Revision history for this message
Leann Ogasawara (leannogasawara) wrote :

I'm not yet convinced this is a kernel issue so am setting the linux kernel task to Incomplete for now until it's proven this is driver related.

Changed in linux (Ubuntu):
status: New → Incomplete
Revision history for this message
Henrik (neu242) wrote :

I still have to restart NetworkManager after resuming from suspend, with the latest karmic installed.

Issuing a "sudo restart network-manager" is sufficient.

Revision history for this message
Henrik (neu242) wrote :

This bug is solved, as mentioned in bug #529424

Revision history for this message
Jeremy Foshee (jeremyfoshee) wrote :

takeda64,
    Can you verify the statement by neu above?

Thanks!

~JFo

Revision history for this message
leo.sutton (leo-sutton) wrote :

I think I too suffer from this, and that it has not been solved, when I resume from suspend I cannot see any wireless networks in the applet, and un-ticking then ticking 'Enable Networking' doesn't seem to help. Also, when I run sudo /etc/init.d/NetworkManager restart, I get the message sudo: /etc/init.d/NetworkManager: command not found.

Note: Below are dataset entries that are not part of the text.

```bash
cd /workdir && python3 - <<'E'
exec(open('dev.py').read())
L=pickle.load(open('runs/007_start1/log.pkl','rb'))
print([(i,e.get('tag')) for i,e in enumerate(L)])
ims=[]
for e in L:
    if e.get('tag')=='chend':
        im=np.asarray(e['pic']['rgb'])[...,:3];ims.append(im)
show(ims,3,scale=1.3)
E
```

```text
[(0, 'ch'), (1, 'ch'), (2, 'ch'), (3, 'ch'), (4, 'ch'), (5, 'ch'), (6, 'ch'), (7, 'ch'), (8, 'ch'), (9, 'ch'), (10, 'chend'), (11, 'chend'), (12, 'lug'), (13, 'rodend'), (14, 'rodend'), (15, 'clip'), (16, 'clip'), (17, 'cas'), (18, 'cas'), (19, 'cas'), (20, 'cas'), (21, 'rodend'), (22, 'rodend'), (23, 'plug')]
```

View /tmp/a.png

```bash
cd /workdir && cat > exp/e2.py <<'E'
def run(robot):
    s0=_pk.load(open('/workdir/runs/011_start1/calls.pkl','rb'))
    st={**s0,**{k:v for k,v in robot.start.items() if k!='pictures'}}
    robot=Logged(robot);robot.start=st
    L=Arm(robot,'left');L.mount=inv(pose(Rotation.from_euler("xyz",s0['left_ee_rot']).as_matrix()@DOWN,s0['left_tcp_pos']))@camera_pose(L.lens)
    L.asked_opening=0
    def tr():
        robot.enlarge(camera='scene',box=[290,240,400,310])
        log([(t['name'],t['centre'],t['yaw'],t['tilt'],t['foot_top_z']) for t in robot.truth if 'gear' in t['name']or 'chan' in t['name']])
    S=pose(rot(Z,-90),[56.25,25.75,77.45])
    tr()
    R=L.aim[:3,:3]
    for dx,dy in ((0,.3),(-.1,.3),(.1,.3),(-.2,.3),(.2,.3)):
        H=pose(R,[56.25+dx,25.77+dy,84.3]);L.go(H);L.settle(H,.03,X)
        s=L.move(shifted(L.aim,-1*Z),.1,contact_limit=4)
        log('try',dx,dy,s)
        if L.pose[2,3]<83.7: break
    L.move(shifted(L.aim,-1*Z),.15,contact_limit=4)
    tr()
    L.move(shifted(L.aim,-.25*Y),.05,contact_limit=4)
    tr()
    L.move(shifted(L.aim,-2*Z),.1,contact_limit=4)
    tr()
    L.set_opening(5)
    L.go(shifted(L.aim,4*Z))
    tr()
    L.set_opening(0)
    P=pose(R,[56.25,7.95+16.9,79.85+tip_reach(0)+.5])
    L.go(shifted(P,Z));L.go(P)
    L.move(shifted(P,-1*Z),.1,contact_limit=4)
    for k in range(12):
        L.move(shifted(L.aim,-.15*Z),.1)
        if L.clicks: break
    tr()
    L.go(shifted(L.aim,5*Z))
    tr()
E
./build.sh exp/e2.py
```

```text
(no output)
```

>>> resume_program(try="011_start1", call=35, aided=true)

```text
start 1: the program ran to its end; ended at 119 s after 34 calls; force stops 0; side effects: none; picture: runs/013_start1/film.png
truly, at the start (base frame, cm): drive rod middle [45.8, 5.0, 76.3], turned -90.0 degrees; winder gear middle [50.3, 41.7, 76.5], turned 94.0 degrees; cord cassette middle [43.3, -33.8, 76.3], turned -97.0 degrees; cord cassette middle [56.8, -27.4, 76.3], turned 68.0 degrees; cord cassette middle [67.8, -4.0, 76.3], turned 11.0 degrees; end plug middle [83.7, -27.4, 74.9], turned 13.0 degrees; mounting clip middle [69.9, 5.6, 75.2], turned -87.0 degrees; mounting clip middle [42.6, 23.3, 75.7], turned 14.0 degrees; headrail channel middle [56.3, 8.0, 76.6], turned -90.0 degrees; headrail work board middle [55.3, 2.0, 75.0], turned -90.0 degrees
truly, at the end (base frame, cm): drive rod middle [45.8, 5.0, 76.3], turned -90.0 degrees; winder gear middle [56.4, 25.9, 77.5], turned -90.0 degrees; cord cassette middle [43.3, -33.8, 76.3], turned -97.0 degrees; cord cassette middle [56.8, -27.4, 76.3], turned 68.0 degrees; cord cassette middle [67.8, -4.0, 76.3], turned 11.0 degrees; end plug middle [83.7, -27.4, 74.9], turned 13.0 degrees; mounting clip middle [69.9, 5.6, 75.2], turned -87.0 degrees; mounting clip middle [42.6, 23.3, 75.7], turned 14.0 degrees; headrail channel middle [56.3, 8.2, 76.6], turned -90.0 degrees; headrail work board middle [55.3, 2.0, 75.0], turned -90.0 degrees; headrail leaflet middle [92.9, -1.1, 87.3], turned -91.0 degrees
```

Revision history for this message
papukaija (papukaija) wrote :

Thank you for taking the time to report this bug and helping to make Ubuntu better. This particular bug has already been reported and is a duplicate of bug 524454, so it is being marked as such. Please look at the other bug report to see if there is any missing information that you can provide, or to see if there is a workaround for the bug. Additionally, any further discussion regarding the bug should occur in the other report. Feel free to continue to report any other bugs you may find.